Par la solitude des quartiers arméniens, je suis ce matin l’intérieur des murs pour aller regarder de près les gorges brûlées qui se creusent autour de la ville, à l’Orient, comme des fosses funèbres. Rues d’éternelle paix, que bordent les antiques remparts arabes et qu’habite la seule lumière. Elle les inonde d’une blancheur dure, elle les blesse d’un éclat qui est l’une des tristesses et aussi l’un des charmes de ces vieilles villes d’Orient, sans doute parce que son indifférente splendeur rend plus saisissantes la ruine et la vétusté des choses, fait penser à tous les impassibles Soleils qui ont éclairé les millions de jours évanouis.

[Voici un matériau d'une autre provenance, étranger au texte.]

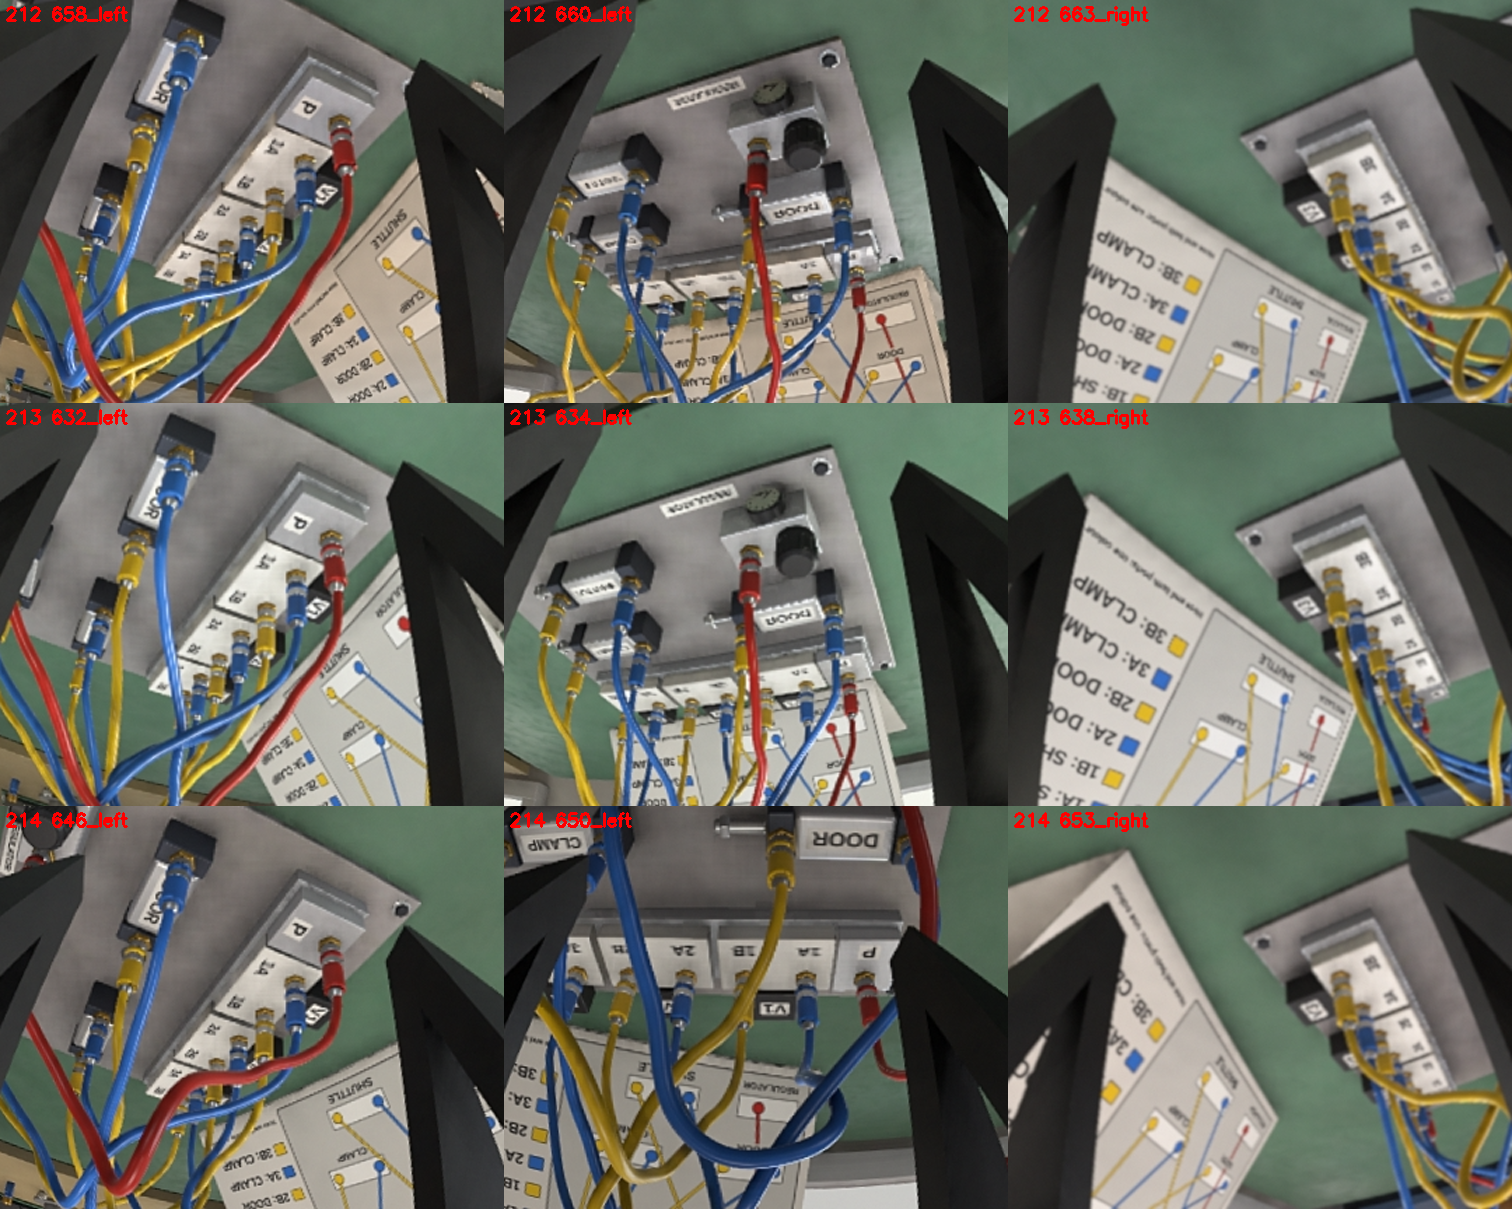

Sur le pauvre pavé, une longue bande blanche que jette le Soleil d’aujourd’hui et une longue bande lilas qui tombe des murs délabrés du couvent arménien. Sur les degrés disjoints de la ruelle qui monte en escalier, il n’y a rien d’autre que ce contraste d’ombre et de lumière qui, dans sa simplicité, est une des choses qui s’enfoncent le plus avant dans la mémoire du cœur, dont l’image ressuscitée suffit, comme un parfum, à évoquer toute une traînée confuse d’impressions, tout un monde de silence, d’immobilité, d’abandon.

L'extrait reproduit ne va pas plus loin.